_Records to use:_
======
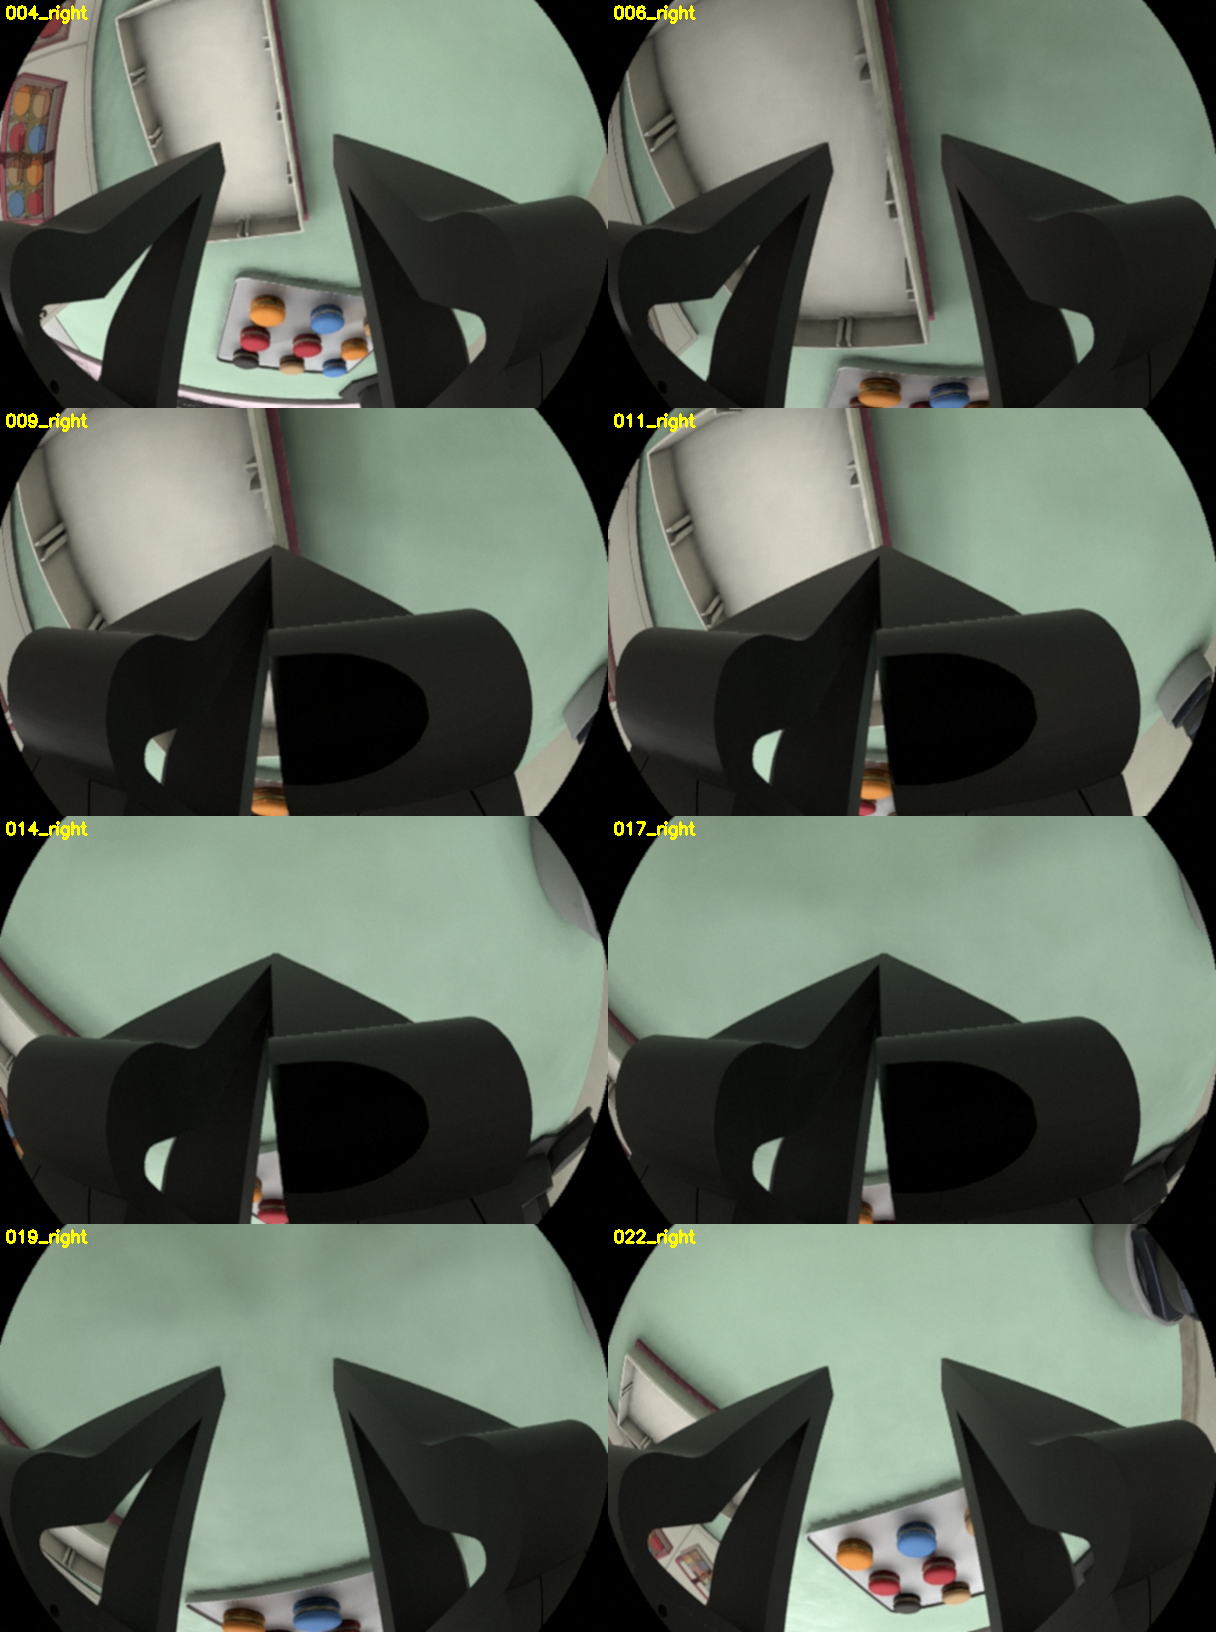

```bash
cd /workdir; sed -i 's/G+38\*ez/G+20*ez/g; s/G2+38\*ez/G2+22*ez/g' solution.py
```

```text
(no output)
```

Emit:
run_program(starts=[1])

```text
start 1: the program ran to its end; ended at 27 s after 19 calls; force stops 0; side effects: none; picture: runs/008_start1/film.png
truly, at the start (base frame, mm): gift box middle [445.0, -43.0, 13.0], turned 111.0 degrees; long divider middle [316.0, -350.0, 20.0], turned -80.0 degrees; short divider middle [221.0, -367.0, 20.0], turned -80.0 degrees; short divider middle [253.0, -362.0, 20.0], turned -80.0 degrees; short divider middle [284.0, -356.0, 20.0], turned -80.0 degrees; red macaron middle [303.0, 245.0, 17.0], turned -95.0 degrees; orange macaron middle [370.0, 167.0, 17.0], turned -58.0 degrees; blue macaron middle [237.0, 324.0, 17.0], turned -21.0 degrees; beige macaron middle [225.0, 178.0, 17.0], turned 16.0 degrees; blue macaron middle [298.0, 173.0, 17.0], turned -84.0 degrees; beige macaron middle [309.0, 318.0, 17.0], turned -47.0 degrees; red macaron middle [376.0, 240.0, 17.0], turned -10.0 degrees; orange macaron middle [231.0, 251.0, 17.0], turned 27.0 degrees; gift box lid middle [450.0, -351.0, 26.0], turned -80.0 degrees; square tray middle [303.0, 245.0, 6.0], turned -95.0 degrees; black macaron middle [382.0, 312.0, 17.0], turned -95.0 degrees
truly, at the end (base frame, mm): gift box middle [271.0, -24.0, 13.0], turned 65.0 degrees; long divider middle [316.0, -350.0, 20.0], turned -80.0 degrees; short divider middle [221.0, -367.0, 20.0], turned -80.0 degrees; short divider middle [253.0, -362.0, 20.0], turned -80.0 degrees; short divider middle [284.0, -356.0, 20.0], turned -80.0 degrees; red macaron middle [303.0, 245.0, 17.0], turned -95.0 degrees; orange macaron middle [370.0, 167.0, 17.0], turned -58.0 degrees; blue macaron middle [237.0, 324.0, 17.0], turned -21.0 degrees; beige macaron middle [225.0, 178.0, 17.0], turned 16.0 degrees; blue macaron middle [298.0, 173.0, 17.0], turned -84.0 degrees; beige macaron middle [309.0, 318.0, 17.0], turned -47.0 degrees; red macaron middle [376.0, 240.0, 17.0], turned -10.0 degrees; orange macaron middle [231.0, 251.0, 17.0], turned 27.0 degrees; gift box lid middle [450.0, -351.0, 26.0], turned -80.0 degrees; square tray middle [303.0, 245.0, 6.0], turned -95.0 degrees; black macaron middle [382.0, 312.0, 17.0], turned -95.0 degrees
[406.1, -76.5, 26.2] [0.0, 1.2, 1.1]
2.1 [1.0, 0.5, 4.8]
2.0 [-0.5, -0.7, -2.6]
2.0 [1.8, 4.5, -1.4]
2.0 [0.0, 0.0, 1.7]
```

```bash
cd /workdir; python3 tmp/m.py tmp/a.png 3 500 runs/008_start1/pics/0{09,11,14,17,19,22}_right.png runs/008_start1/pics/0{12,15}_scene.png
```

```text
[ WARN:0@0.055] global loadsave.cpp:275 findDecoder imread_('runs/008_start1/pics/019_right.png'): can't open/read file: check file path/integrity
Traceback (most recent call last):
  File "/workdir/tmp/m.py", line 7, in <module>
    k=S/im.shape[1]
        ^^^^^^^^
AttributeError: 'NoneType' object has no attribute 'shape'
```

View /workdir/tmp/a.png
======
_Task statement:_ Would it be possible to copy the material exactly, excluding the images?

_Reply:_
```bash
cd /workdir; sed -i 's/G+38\*ez/G+20*ez/g; s/G2+38\*ez/G2+22*ez/g' solution.py
```

```text
(no output)
```

Emit:
run_program(starts=[1])

```text
start 1: the program ran to its end; ended at 27 s after 19 calls; force stops 0; side effects: none; picture: runs/008_start1/film.png
truly, at the start (base frame, mm): gift box middle [445.0, -43.0, 13.0], turned 111.0 degrees; long divider middle [316.0, -350.0, 20.0], turned -80.0 degrees; short divider middle [221.0, -367.0, 20.0], turned -80.0 degrees; short divider middle [253.0, -362.0, 20.0], turned -80.0 degrees; short divider middle [284.0, -356.0, 20.0], turned -80.0 degrees; red macaron middle [303.0, 245.0, 17.0], turned -95.0 degrees; orange macaron middle [370.0, 167.0, 17.0], turned -58.0 degrees; blue macaron middle [237.0, 324.0, 17.0], turned -21.0 degrees; beige macaron middle [225.0, 178.0, 17.0], turned 16.0 degrees; blue macaron middle [298.0, 173.0, 17.0], turned -84.0 degrees; beige macaron middle [309.0, 318.0, 17.0], turned -47.0 degrees; red macaron middle [376.0, 240.0, 17.0], turned -10.0 degrees; orange macaron middle [231.0, 251.0, 17.0], turned 27.0 degrees; gift box lid middle [450.0, -351.0, 26.0], turned -80.0 degrees; square tray middle [303.0, 245.0, 6.0], turned -95.0 degrees; black macaron middle [382.0, 312.0, 17.0], turned -95.0 degrees
truly, at the end (base frame, mm): gift box middle [271.0, -24.0, 13.0], turned 65.0 degrees; long divider middle [316.0, -350.0, 20.0], turned -80.0 degrees; short divider middle [221.0, -367.0, 20.0], turned -80.0 degrees; short divider middle [253.0, -362.0, 20.0], turned -80.0 degrees; short divider middle [284.0, -356.0, 20.0], turned -80.0 degrees; red macaron middle [303.0, 245.0, 17.0], turned -95.0 degrees; orange macaron middle [370.0, 167.0, 17.0], turned -58.0 degrees; blue macaron middle [237.0, 324.0, 17.0], turned -21.0 degrees; beige macaron middle [225.0, 178.0, 17.0], turned 16.0 degrees; blue macaron middle [298.0, 173.0, 17.0], turned -84.0 degrees; beige macaron middle [309.0, 318.0, 17.0], turned -47.0 degrees; red macaron middle [376.0, 240.0, 17.0], turned -10.0 degrees; orange macaron middle [231.0, 251.0, 17.0], turned 27.0 degrees; gift box lid middle [450.0, -351.0, 26.0], turned -80.0 degrees; square tray middle [303.0, 245.0, 6.0], turned -95.0 degrees; black macaron middle [382.0, 312.0, 17.0], turned -95.0 degrees
[406.1, -76.5, 26.2] [0.0, 1.2, 1.1]
2.1 [1.0, 0.5, 4.8]
2.0 [-0.5, -0.7, -2.6]
2.0 [1.8, 4.5, -1.4]
2.0 [0.0, 0.0, 1.7]
```

```bash
cd /workdir; python3 tmp/m.py tmp/a.png 3 500 runs/008_start1/pics/0{09,11,14,17,19,22}_right.png runs/008_start1/pics/0{12,15}_scene.png
```

```text
[ WARN:0@0.055] global loadsave.cpp:275 findDecoder imread_('runs/008_start1/pics/019_right.png'): can't open/read file: check file path/integrity
Traceback (most recent call last):
  File "/workdir/tmp/m.py", line 7, in <module>
    k=S/im.shape[1]
        ^^^^^^^^
AttributeError: 'NoneType' object has no attribute 'shape'
```

View /workdir/tmp/a.png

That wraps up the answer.